Demonstrations against racism and police brutality spread to many cities across the US. Thousands have been arrested over the past few days. Demonstrators have marched in several countries in solidarity

"In city after city, we are witnessing actions that could be considered unnecessary or excessive force. We call for an immediate end to any such use of force and for law enforcement to ensure and protect the legal right to protest,” Rachel Ward, National Director of Research at Amnesty International USA, said in a statement. According to the human rights group, police tactics used so far can trigger escalating violence. "Equipping officers in a manner more appropriate for a battlefield may put them in the mindset that confrontation and conflict are inevitable," read the statement, adding that police "should demilitarize their approach and engage in dialogue with protest organizers". 

"The violence instigated and carried out by Antifa and other similar groups in connection with the rioting is domestic terrorism and will be treated accordingly," US Attorney General William Barr declared.

Antifa, short for anti-fascists, is an umbrella term for amorphous left-wing movements with no designated leadership that is opposed to far-right ideologies. Some anti-fascists confront neo-Nazis and white supremacist groups at demonstrations. Trump has blamed Antifa as "agitators" for taking over the protests in US cities and announced he would designate Antifa as a "terrorist organisation". This finger-pointing distracts from the deep underlying causes that triggered the protests.

The suppression which African-Americans have suffered for so long was bound one day to erupt. For too long have they been denied the vote, subjected to a host of indignities and restraints. For too long has colour discrimination been a part of the American way of life. For too long has a coloured life been cheap so that, in some states, the murder of an African-American counts for little as in the recent case of the shooting of Ahmaud Arbery by two vigilantes. The predictable result of this has been protests leading to rioting but who, or what, must bear the blame for them?

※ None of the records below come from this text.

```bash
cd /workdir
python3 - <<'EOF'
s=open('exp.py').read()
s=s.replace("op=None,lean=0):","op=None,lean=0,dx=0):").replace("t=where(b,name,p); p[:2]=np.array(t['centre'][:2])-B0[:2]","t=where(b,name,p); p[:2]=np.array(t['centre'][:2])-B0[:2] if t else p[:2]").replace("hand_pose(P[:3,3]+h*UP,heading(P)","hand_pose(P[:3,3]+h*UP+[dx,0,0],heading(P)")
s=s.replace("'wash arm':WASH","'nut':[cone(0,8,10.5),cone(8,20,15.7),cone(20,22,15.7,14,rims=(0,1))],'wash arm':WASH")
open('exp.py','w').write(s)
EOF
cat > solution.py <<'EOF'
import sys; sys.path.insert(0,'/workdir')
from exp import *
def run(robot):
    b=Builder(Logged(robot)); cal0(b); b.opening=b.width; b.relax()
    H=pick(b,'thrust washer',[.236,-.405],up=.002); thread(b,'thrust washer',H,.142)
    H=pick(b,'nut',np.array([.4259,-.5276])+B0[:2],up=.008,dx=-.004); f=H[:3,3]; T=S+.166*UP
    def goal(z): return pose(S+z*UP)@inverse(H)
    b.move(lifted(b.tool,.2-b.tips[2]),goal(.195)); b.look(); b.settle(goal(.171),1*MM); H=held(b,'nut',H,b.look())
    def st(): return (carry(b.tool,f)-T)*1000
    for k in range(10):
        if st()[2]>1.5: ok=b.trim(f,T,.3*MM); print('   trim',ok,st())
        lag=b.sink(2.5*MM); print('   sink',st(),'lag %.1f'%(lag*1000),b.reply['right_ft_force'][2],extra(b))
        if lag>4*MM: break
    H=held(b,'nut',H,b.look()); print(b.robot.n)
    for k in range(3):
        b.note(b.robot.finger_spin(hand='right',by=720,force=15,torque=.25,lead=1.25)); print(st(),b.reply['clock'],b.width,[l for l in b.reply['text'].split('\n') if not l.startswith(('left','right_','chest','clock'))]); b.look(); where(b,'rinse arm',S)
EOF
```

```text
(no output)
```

The very existence of the ghettoes, and the ways in which the African-Americans protest by riots or burning are taken by the racists as evidence to bolster their conviction that African-Americans are sub-human and therefore deserve nothing better than confined and contained in more ghettoes, and to be subject to more prejudice and fiercer suppression. Socialists call on all men and women of the working class, whether they are black, white, brown or yellow, whether they are employed or unemployed, old or young, to join us in a growing political movement to end this violent, poverty-stricken way of organising society. It is ours for the taking as soon as we make up our minds to act all together. Many have died in the long history of the African-Americans and many will die in the future. Is the result of it all only to be the exchange of one kind of oppression for another?